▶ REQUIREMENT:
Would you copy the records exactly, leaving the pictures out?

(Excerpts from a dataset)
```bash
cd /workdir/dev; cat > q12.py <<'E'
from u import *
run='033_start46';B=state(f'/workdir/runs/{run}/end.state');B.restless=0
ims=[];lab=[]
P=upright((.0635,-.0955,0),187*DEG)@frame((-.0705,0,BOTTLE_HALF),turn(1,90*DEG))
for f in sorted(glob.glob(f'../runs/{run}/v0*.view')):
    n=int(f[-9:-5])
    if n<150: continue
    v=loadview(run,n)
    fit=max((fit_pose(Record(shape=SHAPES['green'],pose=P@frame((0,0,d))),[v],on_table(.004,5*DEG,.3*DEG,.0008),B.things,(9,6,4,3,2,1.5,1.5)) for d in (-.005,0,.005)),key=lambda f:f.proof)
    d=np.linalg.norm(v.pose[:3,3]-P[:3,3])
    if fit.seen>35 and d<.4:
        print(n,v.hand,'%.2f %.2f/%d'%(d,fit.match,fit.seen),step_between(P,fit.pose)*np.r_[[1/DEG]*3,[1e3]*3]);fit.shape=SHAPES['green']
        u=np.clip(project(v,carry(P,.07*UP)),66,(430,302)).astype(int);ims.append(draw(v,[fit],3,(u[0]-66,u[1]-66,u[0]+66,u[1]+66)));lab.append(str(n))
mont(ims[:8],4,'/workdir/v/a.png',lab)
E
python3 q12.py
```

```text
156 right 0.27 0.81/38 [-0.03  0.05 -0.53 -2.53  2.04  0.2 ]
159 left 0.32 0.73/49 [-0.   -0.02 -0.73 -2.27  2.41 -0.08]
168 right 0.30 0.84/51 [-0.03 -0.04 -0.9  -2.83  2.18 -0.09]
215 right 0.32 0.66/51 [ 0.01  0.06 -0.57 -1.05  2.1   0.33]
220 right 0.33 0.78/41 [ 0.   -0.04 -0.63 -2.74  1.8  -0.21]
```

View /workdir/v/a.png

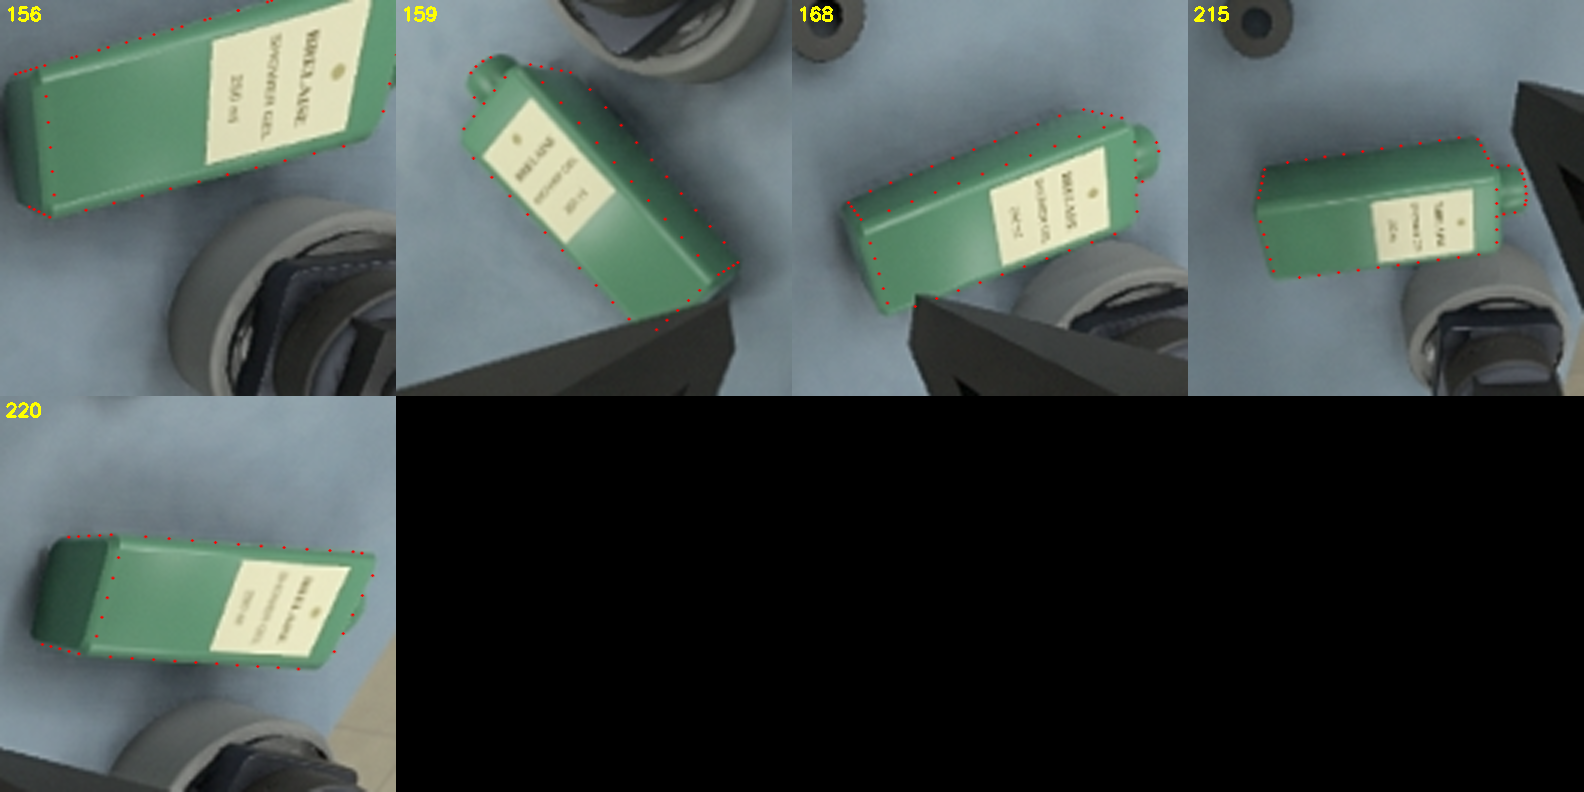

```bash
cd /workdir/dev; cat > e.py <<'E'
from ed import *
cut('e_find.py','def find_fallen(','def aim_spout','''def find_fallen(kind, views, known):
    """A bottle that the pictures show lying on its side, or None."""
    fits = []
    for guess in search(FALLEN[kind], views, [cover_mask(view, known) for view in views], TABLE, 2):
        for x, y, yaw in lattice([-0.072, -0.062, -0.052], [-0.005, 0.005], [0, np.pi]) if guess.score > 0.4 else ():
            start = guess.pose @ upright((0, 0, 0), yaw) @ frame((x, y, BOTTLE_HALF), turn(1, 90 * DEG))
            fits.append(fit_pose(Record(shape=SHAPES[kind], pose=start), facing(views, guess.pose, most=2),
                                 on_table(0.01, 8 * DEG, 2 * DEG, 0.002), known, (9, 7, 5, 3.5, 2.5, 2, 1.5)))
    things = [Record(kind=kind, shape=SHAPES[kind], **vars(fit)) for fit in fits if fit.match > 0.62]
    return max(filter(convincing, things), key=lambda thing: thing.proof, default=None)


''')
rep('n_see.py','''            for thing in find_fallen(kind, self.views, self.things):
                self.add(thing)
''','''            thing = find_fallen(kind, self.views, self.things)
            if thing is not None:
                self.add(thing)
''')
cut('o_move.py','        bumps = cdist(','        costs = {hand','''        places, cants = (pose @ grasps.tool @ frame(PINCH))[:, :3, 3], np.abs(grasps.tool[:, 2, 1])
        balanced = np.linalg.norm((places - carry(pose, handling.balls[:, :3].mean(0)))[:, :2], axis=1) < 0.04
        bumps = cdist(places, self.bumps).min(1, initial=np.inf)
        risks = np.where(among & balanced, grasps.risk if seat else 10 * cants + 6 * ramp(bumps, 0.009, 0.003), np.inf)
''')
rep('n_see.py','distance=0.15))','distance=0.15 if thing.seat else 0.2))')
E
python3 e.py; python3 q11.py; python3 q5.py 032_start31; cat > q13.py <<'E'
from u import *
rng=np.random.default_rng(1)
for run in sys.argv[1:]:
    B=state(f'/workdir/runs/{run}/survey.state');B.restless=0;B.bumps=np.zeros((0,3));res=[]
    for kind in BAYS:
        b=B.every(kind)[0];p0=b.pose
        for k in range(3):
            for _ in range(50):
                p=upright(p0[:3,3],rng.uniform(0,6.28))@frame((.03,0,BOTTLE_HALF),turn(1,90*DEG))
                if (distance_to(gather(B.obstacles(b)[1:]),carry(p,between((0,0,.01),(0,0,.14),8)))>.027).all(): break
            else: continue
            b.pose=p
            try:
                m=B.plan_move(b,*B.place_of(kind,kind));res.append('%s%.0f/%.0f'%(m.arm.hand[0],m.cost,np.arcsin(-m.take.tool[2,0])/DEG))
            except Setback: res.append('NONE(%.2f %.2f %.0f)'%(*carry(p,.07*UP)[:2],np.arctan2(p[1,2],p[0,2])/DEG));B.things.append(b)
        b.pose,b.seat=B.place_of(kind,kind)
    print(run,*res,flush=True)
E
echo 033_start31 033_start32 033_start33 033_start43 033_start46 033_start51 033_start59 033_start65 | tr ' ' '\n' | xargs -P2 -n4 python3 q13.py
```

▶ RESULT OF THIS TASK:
```bash
cd /workdir/dev; cat > q12.py <<'E'
from u import *
run='033_start46';B=state(f'/workdir/runs/{run}/end.state');B.restless=0
ims=[];lab=[]
P=upright((.0635,-.0955,0),187*DEG)@frame((-.0705,0,BOTTLE_HALF),turn(1,90*DEG))
for f in sorted(glob.glob(f'../runs/{run}/v0*.view')):
    n=int(f[-9:-5])
    if n<150: continue
    v=loadview(run,n)
    fit=max((fit_pose(Record(shape=SHAPES['green'],pose=P@frame((0,0,d))),[v],on_table(.004,5*DEG,.3*DEG,.0008),B.things,(9,6,4,3,2,1.5,1.5)) for d in (-.005,0,.005)),key=lambda f:f.proof)
    d=np.linalg.norm(v.pose[:3,3]-P[:3,3])
    if fit.seen>35 and d<.4:
        print(n,v.hand,'%.2f %.2f/%d'%(d,fit.match,fit.seen),step_between(P,fit.pose)*np.r_[[1/DEG]*3,[1e3]*3]);fit.shape=SHAPES['green']
        u=np.clip(project(v,carry(P,.07*UP)),66,(430,302)).astype(int);ims.append(draw(v,[fit],3,(u[0]-66,u[1]-66,u[0]+66,u[1]+66)));lab.append(str(n))
mont(ims[:8],4,'/workdir/v/a.png',lab)
E
python3 q12.py
```

```text
156 right 0.27 0.81/38 [-0.03  0.05 -0.53 -2.53  2.04  0.2 ]
159 left 0.32 0.73/49 [-0.   -0.02 -0.73 -2.27  2.41 -0.08]
168 right 0.30 0.84/51 [-0.03 -0.04 -0.9  -2.83  2.18 -0.09]
215 right 0.32 0.66/51 [ 0.01  0.06 -0.57 -1.05  2.1   0.33]
220 right 0.33 0.78/41 [ 0.   -0.04 -0.63 -2.74  1.8  -0.21]
```

View /workdir/v/a.png


```bash
cd /workdir/dev; cat > e.py <<'E'
from ed import *
cut('e_find.py','def find_fallen(','def aim_spout','''def find_fallen(kind, views, known):
    """A bottle that the pictures show lying on its side, or None."""
    fits = []
    for guess in search(FALLEN[kind], views, [cover_mask(view, known) for view in views], TABLE, 2):
        for x, y, yaw in lattice([-0.072, -0.062, -0.052], [-0.005, 0.005], [0, np.pi]) if guess.score > 0.4 else ():
            start = guess.pose @ upright((0, 0, 0), yaw) @ frame((x, y, BOTTLE_HALF), turn(1, 90 * DEG))
            fits.append(fit_pose(Record(shape=SHAPES[kind], pose=start), facing(views, guess.pose, most=2),
                                 on_table(0.01, 8 * DEG, 2 * DEG, 0.002), known, (9, 7, 5, 3.5, 2.5, 2, 1.5)))
    things = [Record(kind=kind, shape=SHAPES[kind], **vars(fit)) for fit in fits if fit.match > 0.62]
    return max(filter(convincing, things), key=lambda thing: thing.proof, default=None)


''')
rep('n_see.py','''            for thing in find_fallen(kind, self.views, self.things):
                self.add(thing)
''','''            thing = find_fallen(kind, self.views, self.things)
            if thing is not None:
                self.add(thing)
''')
cut('o_move.py','        bumps = cdist(','        costs = {hand','''        places, cants = (pose @ grasps.tool @ frame(PINCH))[:, :3, 3], np.abs(grasps.tool[:, 2, 1])
        balanced = np.linalg.norm((places - carry(pose, handling.balls[:, :3].mean(0)))[:, :2], axis=1) < 0.04
        bumps = cdist(places, self.bumps).min(1, initial=np.inf)
        risks = np.where(among & balanced, grasps.risk if seat else 10 * cants + 6 * ramp(bumps, 0.009, 0.003), np.inf)
''')
rep('n_see.py','distance=0.15))','distance=0.15 if thing.seat else 0.2))')
E
python3 e.py; python3 q11.py; python3 q5.py 032_start31; cat > q13.py <<'E'
from u import *
rng=np.random.default_rng(1)
for run in sys.argv[1:]:
    B=state(f'/workdir/runs/{run}/survey.state');B.restless=0;B.bumps=np.zeros((0,3));res=[]
    for kind in BAYS:
        b=B.every(kind)[0];p0=b.pose
        for k in range(3):
            for _ in range(50):
                p=upright(p0[:3,3],rng.uniform(0,6.28))@frame((.03,0,BOTTLE_HALF),turn(1,90*DEG))
                if (distance_to(gather(B.obstacles(b)[1:]),carry(p,between((0,0,.01),(0,0,.14),8)))>.027).all(): break
            else: continue
            b.pose=p
            try:
                m=B.plan_move(b,*B.place_of(kind,kind));res.append('%s%.0f/%.0f'%(m.arm.hand[0],m.cost,np.arcsin(-m.take.tool[2,0])/DEG))
            except Setback: res.append('NONE(%.2f %.2f %.0f)'%(*carry(p,.07*UP)[:2],np.arctan2(p[1,2],p[0,2])/DEG));B.things.append(b)
        b.pose,b.seat=B.place_of(kind,kind)
    print(run,*res,flush=True)
E
echo 033_start31 033_start32 033_start33 033_start43 033_start46 033_start51 033_start59 033_start65 | tr ' ' '\n' | xargs -P2 -n4 python3 q13.py
```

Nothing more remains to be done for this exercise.